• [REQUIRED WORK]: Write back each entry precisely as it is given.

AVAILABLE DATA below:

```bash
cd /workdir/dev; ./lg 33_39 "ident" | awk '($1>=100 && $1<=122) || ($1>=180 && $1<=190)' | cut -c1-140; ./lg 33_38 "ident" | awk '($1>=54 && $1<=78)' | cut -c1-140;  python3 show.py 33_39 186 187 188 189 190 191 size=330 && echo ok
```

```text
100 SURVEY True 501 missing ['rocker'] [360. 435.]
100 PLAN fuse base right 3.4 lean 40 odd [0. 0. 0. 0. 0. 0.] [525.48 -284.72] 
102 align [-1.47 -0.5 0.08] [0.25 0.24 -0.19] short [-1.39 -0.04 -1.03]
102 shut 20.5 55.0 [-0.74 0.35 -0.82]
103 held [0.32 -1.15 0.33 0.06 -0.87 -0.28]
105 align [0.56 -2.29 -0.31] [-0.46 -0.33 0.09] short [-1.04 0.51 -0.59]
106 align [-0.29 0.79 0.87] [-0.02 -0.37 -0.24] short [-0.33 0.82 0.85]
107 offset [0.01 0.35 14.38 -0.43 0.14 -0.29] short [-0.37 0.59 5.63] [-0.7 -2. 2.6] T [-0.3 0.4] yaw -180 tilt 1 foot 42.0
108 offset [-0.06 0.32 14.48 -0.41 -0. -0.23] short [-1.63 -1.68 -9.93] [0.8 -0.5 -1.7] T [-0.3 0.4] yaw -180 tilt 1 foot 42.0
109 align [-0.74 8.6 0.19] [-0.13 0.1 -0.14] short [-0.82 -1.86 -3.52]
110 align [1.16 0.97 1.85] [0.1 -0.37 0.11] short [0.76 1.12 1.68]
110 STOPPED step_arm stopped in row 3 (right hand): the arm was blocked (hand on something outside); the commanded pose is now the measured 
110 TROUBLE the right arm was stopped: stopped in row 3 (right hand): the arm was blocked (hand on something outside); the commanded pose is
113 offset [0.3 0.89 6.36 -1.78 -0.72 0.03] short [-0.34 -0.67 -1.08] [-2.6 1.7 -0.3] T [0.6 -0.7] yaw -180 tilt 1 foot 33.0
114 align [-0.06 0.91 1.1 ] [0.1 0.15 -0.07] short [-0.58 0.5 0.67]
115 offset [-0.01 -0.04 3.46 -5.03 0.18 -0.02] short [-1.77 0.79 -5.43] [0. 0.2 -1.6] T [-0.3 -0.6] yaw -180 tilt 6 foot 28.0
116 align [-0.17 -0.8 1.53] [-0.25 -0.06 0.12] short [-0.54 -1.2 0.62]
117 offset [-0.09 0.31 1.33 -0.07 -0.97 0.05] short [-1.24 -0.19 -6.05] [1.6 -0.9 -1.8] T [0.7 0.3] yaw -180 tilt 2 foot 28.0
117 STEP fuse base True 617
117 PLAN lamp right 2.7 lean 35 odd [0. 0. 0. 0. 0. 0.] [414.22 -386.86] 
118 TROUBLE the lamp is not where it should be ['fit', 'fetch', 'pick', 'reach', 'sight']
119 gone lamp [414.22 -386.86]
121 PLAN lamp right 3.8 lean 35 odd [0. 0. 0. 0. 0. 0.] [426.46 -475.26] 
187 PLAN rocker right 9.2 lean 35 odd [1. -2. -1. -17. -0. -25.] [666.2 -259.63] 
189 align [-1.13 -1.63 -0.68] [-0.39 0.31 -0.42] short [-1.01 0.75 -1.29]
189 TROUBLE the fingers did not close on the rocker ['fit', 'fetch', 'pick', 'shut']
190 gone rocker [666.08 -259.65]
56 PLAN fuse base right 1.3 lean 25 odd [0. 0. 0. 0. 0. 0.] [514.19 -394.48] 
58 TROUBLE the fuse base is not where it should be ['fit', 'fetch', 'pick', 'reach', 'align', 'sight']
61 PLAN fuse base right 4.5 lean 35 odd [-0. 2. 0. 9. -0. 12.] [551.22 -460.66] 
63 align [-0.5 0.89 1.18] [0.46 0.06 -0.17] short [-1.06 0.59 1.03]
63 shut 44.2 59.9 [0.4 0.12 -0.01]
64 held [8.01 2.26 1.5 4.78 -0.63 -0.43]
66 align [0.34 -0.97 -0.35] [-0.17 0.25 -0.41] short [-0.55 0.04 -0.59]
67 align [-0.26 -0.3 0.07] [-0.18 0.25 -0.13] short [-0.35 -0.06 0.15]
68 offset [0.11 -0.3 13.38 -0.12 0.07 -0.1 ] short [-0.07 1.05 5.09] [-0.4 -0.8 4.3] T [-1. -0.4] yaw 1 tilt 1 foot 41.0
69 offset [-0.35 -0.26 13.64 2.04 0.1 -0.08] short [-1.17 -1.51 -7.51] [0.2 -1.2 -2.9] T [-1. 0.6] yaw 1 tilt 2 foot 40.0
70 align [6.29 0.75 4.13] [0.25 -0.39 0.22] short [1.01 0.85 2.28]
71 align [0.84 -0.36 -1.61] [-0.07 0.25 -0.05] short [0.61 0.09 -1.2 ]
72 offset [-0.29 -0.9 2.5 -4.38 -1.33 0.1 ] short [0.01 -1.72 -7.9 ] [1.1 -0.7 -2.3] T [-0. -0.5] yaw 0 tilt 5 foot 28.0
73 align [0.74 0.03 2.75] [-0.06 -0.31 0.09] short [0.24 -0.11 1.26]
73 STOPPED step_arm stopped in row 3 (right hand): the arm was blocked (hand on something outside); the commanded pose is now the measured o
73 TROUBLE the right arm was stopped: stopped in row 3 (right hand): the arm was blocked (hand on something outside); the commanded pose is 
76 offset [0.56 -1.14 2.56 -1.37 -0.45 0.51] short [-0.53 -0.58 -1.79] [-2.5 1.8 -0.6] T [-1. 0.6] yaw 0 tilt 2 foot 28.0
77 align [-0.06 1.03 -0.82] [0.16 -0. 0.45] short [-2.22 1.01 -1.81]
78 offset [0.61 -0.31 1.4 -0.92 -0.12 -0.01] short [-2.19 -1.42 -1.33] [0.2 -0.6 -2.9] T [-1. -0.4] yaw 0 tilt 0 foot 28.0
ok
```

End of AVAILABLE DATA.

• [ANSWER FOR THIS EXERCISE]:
```bash
cd /workdir/dev; ./lg 33_39 "ident" | awk '($1>=100 && $1<=122) || ($1>=180 && $1<=190)' | cut -c1-140; ./lg 33_38 "ident" | awk '($1>=54 && $1<=78)' | cut -c1-140;  python3 show.py 33_39 186 187 188 189 190 191 size=330 && echo ok
```

```text
100 SURVEY True 501 missing ['rocker'] [360. 435.]
100 PLAN fuse base right 3.4 lean 40 odd [0. 0. 0. 0. 0. 0.] [525.48 -284.72] 
102 align [-1.47 -0.5 0.08] [0.25 0.24 -0.19] short [-1.39 -0.04 -1.03]
102 shut 20.5 55.0 [-0.74 0.35 -0.82]
103 held [0.32 -1.15 0.33 0.06 -0.87 -0.28]
105 align [0.56 -2.29 -0.31] [-0.46 -0.33 0.09] short [-1.04 0.51 -0.59]
106 align [-0.29 0.79 0.87] [-0.02 -0.37 -0.24] short [-0.33 0.82 0.85]
107 offset [0.01 0.35 14.38 -0.43 0.14 -0.29] short [-0.37 0.59 5.63] [-0.7 -2. 2.6] T [-0.3 0.4] yaw -180 tilt 1 foot 42.0
108 offset [-0.06 0.32 14.48 -0.41 -0. -0.23] short [-1.63 -1.68 -9.93] [0.8 -0.5 -1.7] T [-0.3 0.4] yaw -180 tilt 1 foot 42.0
109 align [-0.74 8.6 0.19] [-0.13 0.1 -0.14] short [-0.82 -1.86 -3.52]
110 align [1.16 0.97 1.85] [0.1 -0.37 0.11] short [0.76 1.12 1.68]
110 STOPPED step_arm stopped in row 3 (right hand): the arm was blocked (hand on something outside); the commanded pose is now the measured 
110 TROUBLE the right arm was stopped: stopped in row 3 (right hand): the arm was blocked (hand on something outside); the commanded pose is
113 offset [0.3 0.89 6.36 -1.78 -0.72 0.03] short [-0.34 -0.67 -1.08] [-2.6 1.7 -0.3] T [0.6 -0.7] yaw -180 tilt 1 foot 33.0
114 align [-0.06 0.91 1.1 ] [0.1 0.15 -0.07] short [-0.58 0.5 0.67]
115 offset [-0.01 -0.04 3.46 -5.03 0.18 -0.02] short [-1.77 0.79 -5.43] [0. 0.2 -1.6] T [-0.3 -0.6] yaw -180 tilt 6 foot 28.0
116 align [-0.17 -0.8 1.53] [-0.25 -0.06 0.12] short [-0.54 -1.2 0.62]
117 offset [-0.09 0.31 1.33 -0.07 -0.97 0.05] short [-1.24 -0.19 -6.05] [1.6 -0.9 -1.8] T [0.7 0.3] yaw -180 tilt 2 foot 28.0
117 STEP fuse base True 617
117 PLAN lamp right 2.7 lean 35 odd [0. 0. 0. 0. 0. 0.] [414.22 -386.86] 
118 TROUBLE the lamp is not where it should be ['fit', 'fetch', 'pick', 'reach', 'sight']
119 gone lamp [414.22 -386.86]
121 PLAN lamp right 3.8 lean 35 odd [0. 0. 0. 0. 0. 0.] [426.46 -475.26] 
187 PLAN rocker right 9.2 lean 35 odd [1. -2. -1. -17. -0. -25.] [666.2 -259.63] 
189 align [-1.13 -1.63 -0.68] [-0.39 0.31 -0.42] short [-1.01 0.75 -1.29]
189 TROUBLE the fingers did not close on the rocker ['fit', 'fetch', 'pick', 'shut']
190 gone rocker [666.08 -259.65]
56 PLAN fuse base right 1.3 lean 25 odd [0. 0. 0. 0. 0. 0.] [514.19 -394.48] 
58 TROUBLE the fuse base is not where it should be ['fit', 'fetch', 'pick', 'reach', 'align', 'sight']
61 PLAN fuse base right 4.5 lean 35 odd [-0. 2. 0. 9. -0. 12.] [551.22 -460.66] 
63 align [-0.5 0.89 1.18] [0.46 0.06 -0.17] short [-1.06 0.59 1.03]
63 shut 44.2 59.9 [0.4 0.12 -0.01]
64 held [8.01 2.26 1.5 4.78 -0.63 -0.43]
66 align [0.34 -0.97 -0.35] [-0.17 0.25 -0.41] short [-0.55 0.04 -0.59]
67 align [-0.26 -0.3 0.07] [-0.18 0.25 -0.13] short [-0.35 -0.06 0.15]
68 offset [0.11 -0.3 13.38 -0.12 0.07 -0.1 ] short [-0.07 1.05 5.09] [-0.4 -0.8 4.3] T [-1. -0.4] yaw 1 tilt 1 foot 41.0
69 offset [-0.35 -0.26 13.64 2.04 0.1 -0.08] short [-1.17 -1.51 -7.51] [0.2 -1.2 -2.9] T [-1. 0.6] yaw 1 tilt 2 foot 40.0
70 align [6.29 0.75 4.13] [0.25 -0.39 0.22] short [1.01 0.85 2.28]
71 align [0.84 -0.36 -1.61] [-0.07 0.25 -0.05] short [0.61 0.09 -1.2 ]
72 offset [-0.29 -0.9 2.5 -4.38 -1.33 0.1 ] short [0.01 -1.72 -7.9 ] [1.1 -0.7 -2.3] T [-0. -0.5] yaw 0 tilt 5 foot 28.0
73 align [0.74 0.03 2.75] [-0.06 -0.31 0.09] short [0.24 -0.11 1.26]
73 STOPPED step_arm stopped in row 3 (right hand): the arm was blocked (hand on something outside); the commanded pose is now the measured o
73 TROUBLE the right arm was stopped: stopped in row 3 (right hand): the arm was blocked (hand on something outside); the commanded pose is 
76 offset [0.56 -1.14 2.56 -1.37 -0.45 0.51] short [-0.53 -0.58 -1.79] [-2.5 1.8 -0.6] T [-1. 0.6] yaw 0 tilt 2 foot 28.0
77 align [-0.06 1.03 -0.82] [0.16 -0. 0.45] short [-2.22 1.01 -1.81]
78 offset [0.61 -0.31 1.4 -0.92 -0.12 -0.01] short [-2.19 -1.42 -1.33] [0.2 -0.6 -2.9] T [-1. -0.4] yaw 0 tilt 0 foot 28.0
ok
```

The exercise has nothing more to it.